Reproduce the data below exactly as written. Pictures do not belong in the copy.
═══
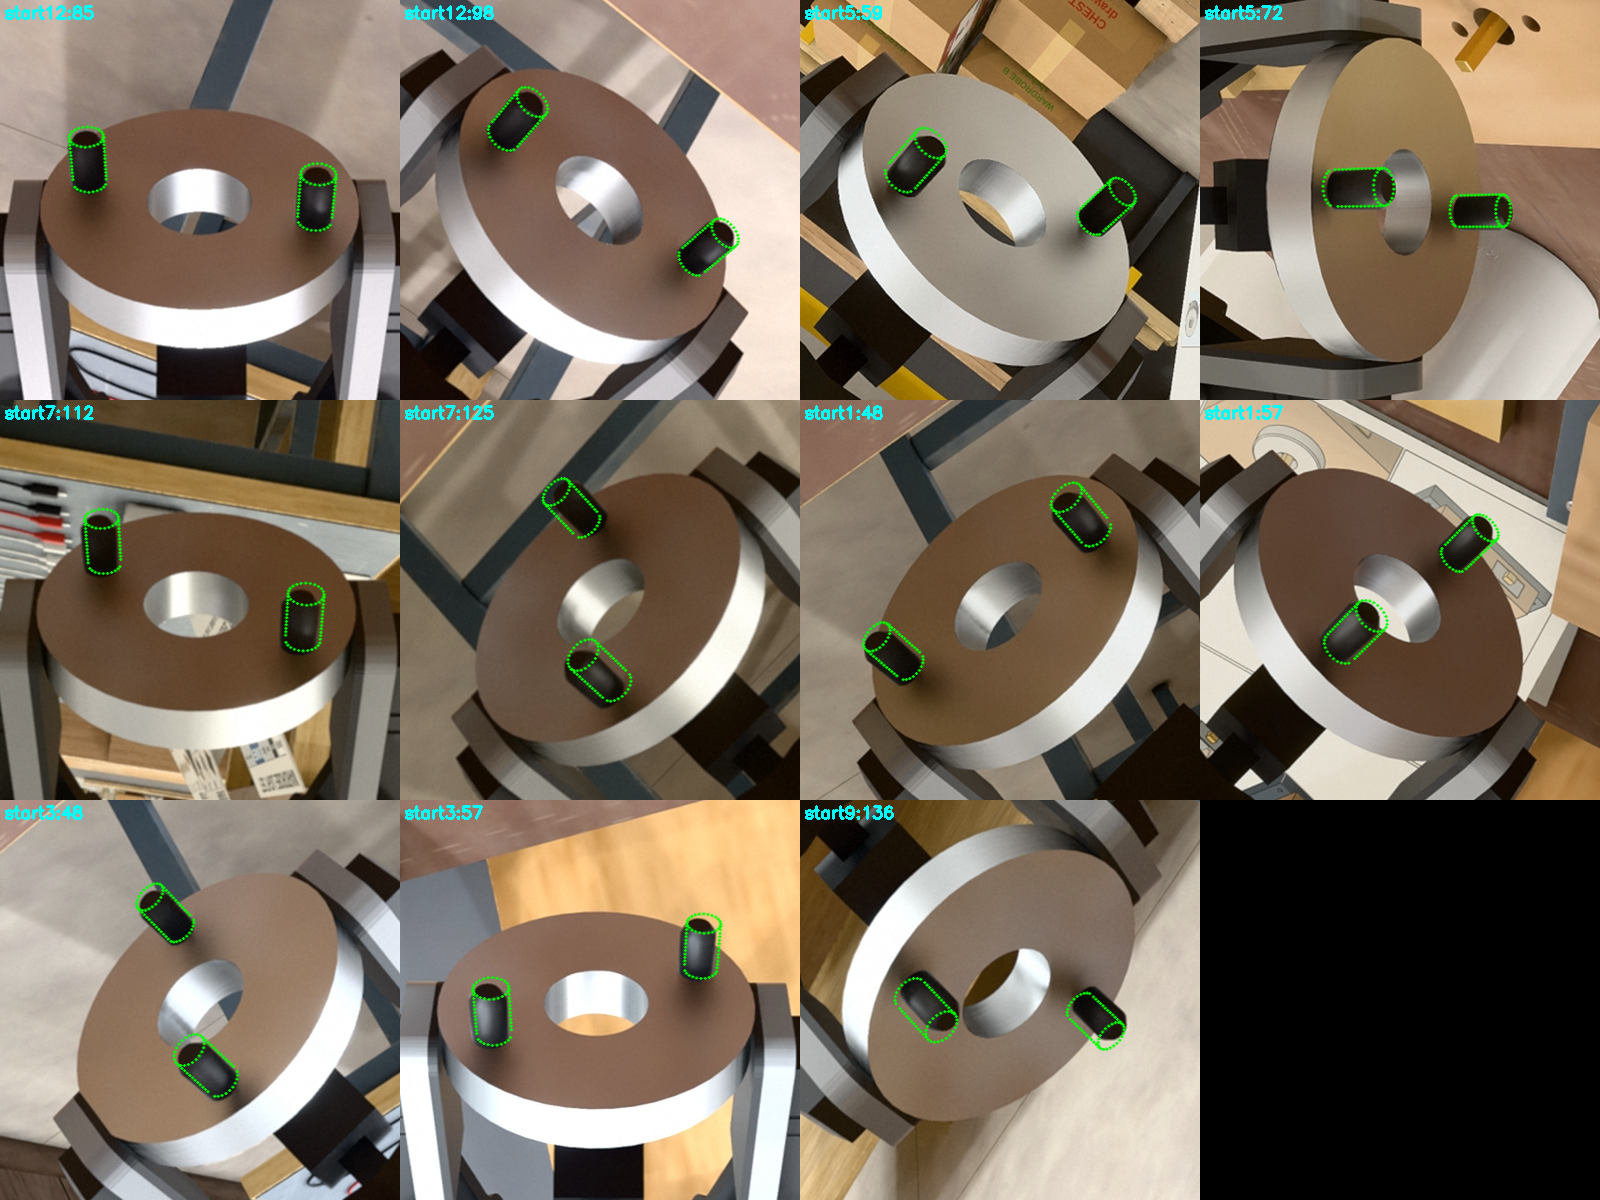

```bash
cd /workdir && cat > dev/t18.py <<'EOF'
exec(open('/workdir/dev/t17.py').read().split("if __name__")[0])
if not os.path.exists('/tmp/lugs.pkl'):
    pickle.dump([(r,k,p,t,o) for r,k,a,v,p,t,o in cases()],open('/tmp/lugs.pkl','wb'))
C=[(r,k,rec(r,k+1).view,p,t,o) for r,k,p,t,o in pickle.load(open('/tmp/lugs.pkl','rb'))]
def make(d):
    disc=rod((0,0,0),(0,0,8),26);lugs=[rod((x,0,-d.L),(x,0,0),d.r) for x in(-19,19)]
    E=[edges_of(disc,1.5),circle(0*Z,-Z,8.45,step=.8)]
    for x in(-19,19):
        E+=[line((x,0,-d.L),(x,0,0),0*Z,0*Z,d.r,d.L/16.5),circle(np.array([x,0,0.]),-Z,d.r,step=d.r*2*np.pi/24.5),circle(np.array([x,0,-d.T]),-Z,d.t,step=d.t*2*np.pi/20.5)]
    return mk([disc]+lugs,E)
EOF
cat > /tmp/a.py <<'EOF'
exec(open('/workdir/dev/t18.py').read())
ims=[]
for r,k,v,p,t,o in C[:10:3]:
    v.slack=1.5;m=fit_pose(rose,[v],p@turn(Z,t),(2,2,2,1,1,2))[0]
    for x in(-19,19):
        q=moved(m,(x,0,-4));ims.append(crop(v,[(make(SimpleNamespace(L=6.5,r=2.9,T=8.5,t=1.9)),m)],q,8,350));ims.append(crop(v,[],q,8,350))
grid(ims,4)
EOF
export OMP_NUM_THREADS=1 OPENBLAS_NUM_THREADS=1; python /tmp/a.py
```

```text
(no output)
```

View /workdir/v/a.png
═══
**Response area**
```bash
cd /workdir && cat > dev/t18.py <<'EOF'
exec(open('/workdir/dev/t17.py').read().split("if __name__")[0])
if not os.path.exists('/tmp/lugs.pkl'):
    pickle.dump([(r,k,p,t,o) for r,k,a,v,p,t,o in cases()],open('/tmp/lugs.pkl','wb'))
C=[(r,k,rec(r,k+1).view,p,t,o) for r,k,p,t,o in pickle.load(open('/tmp/lugs.pkl','rb'))]
def make(d):
    disc=rod((0,0,0),(0,0,8),26);lugs=[rod((x,0,-d.L),(x,0,0),d.r) for x in(-19,19)]
    E=[edges_of(disc,1.5),circle(0*Z,-Z,8.45,step=.8)]
    for x in(-19,19):
        E+=[line((x,0,-d.L),(x,0,0),0*Z,0*Z,d.r,d.L/16.5),circle(np.array([x,0,0.]),-Z,d.r,step=d.r*2*np.pi/24.5),circle(np.array([x,0,-d.T]),-Z,d.t,step=d.t*2*np.pi/20.5)]
    return mk([disc]+lugs,E)
EOF
cat > /tmp/a.py <<'EOF'
exec(open('/workdir/dev/t18.py').read())
ims=[]
for r,k,v,p,t,o in C[:10:3]:
    v.slack=1.5;m=fit_pose(rose,[v],p@turn(Z,t),(2,2,2,1,1,2))[0]
    for x in(-19,19):
        q=moved(m,(x,0,-4));ims.append(crop(v,[(make(SimpleNamespace(L=6.5,r=2.9,T=8.5,t=1.9)),m)],q,8,350));ims.append(crop(v,[],q,8,350))
grid(ims,4)
EOF
export OMP_NUM_THREADS=1 OPENBLAS_NUM_THREADS=1; python /tmp/a.py
```

```text
(no output)
```

View /workdir/v/a.png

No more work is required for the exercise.